In May of 2012, RG Steel sought Chapter 11 bankruptcy protection and has since sold several of its facilities and assets in bankruptcy court. In December, Los Angeles real estate firm Hackman Capital Partners purchased one of these plants, a facility in Beech Bottom, West Va. that once finished metal coils. At the height of production, over 800 employees worked at the plant, but most recently the site provided only 20 to 30 jobs for local residents.
After purchasing the site, Hackman resold the property to a local economic development organization, the Business Development Corporation of the Northern Panhandle (BDC) via quit claim in a deal that gives the BDC control of the 613 acre property, which includes 120 acres of prime, developable flatlands fronting the Ohio River.
Under the partnership, the BDC will assume the environmental legacy issues at the site, and Hackman Capital will retain the rights to the equipment on the property. As a nonprofit organization, the BDC has access to state and federal funds to remediate contaminants on the site, resources that companies like Hackman Capital aren’t eligible for. Following site cleanup, the organizations will work together to market the property and share the proceeds from leases or sales.
This purchase marks one of several recent successes for the BDC and the region, which has struggled with the declining steel industry amid a global capacity glut. Fortunately, the expansion of the natural gas industry has given West Virginia’s northern panhandle renewed attention from national and international prospects, as well as federal and state officials, as a place with economic promise.
Within the span of three months, four sites in Hancock and Brooke counties—ranging in size from 4.25 acres to 616 acres—have become available for development due to the intervention of the BDC. This is good news for a region that, more often than not, is passed over when companies look for location and expansion opportunities.
The region stands to gain a great deal from the success of this unique partnership between Hackman and the BDC. The Beech Bottom site offers an opportunity to diversify the regional economy by attracting employers to locate on property that was not previously available in the real estate inventory. Any industry that moves to the site will draw from the labor pool in West Virginia, as well as in neighboring communities in Pennsylvania and Ohio.

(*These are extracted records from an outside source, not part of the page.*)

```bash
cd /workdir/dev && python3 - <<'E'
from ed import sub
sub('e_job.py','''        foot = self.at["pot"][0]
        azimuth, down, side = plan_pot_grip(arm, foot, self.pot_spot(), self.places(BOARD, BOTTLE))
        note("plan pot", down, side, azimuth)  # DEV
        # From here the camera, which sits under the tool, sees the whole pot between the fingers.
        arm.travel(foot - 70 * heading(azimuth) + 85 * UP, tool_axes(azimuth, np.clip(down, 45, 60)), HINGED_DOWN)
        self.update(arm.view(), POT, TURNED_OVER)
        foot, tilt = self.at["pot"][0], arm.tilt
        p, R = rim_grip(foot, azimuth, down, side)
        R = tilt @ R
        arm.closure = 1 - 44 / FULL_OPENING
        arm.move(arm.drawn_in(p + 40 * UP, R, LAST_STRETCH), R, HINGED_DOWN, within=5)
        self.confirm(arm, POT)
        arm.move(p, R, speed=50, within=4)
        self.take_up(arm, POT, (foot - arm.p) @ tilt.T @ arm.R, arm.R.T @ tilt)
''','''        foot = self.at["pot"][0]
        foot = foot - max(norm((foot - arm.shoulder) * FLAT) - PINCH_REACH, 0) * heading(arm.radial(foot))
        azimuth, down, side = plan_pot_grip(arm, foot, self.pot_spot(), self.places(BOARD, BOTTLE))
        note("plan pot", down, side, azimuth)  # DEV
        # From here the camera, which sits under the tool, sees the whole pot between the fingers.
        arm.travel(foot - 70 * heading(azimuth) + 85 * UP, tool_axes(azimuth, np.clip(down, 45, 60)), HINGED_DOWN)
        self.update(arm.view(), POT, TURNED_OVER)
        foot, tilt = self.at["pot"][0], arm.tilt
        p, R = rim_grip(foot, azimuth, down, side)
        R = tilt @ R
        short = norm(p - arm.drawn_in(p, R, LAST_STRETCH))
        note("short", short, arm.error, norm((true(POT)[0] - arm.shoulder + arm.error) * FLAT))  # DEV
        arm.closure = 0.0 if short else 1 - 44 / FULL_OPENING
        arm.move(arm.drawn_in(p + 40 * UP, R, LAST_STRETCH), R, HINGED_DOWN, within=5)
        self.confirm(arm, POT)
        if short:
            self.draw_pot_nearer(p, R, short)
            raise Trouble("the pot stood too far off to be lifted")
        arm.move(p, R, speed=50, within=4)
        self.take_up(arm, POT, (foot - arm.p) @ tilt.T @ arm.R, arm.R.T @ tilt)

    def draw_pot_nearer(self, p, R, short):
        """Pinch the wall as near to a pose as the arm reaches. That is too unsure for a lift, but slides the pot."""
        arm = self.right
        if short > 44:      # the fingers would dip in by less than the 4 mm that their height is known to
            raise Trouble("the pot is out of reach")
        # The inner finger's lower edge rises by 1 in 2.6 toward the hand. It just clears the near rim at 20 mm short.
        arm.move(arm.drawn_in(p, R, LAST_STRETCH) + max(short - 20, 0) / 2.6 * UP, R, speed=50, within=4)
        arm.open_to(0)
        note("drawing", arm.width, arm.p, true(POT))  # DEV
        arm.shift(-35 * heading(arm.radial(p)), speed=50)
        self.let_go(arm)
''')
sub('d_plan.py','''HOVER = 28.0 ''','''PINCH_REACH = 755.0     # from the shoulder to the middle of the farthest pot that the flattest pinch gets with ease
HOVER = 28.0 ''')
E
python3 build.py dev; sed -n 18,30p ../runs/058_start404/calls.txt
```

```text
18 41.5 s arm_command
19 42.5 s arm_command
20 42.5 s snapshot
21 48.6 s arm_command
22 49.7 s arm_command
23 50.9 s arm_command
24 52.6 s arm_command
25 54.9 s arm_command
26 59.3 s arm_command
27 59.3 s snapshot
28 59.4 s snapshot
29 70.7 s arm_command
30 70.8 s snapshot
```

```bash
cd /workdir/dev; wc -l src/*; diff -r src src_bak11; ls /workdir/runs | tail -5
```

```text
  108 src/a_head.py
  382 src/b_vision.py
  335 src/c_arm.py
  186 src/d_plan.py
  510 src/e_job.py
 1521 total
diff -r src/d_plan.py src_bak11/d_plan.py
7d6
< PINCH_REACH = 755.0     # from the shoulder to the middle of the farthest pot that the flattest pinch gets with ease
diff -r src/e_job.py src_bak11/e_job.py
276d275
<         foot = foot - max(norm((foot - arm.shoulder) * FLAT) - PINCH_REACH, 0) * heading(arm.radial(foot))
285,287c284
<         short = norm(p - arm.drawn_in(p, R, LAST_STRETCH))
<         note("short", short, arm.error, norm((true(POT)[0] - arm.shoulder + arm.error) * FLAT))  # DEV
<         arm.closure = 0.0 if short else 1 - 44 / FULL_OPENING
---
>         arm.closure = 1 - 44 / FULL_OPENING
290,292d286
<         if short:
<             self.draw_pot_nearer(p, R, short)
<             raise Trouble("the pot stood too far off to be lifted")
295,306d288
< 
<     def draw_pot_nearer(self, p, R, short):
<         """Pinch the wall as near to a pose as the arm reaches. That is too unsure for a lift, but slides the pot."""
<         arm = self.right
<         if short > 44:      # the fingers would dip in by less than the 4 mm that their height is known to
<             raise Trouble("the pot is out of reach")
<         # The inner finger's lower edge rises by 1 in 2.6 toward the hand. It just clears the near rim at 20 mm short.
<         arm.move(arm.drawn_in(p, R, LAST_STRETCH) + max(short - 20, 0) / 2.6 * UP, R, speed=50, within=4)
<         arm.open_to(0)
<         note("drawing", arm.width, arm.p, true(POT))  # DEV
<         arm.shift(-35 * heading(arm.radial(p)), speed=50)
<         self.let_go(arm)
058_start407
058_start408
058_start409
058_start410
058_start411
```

The downstream economic impacts could be in the millions of dollars. The explosion of the natural gas industry in the region has consumed available real estate for a variety of uses, artificially increasing the value of real estate. The only available properties for economic development are brownfields like the RG Steel plant. The BDC’s recent successes with brownfields redevelopment in the region have given them the expertise and the credentials required to raze dilapidated structures, preserve valuable buildings, remediate contaminated property, and prepare for the adaptive use of these underutilized or vacant properties.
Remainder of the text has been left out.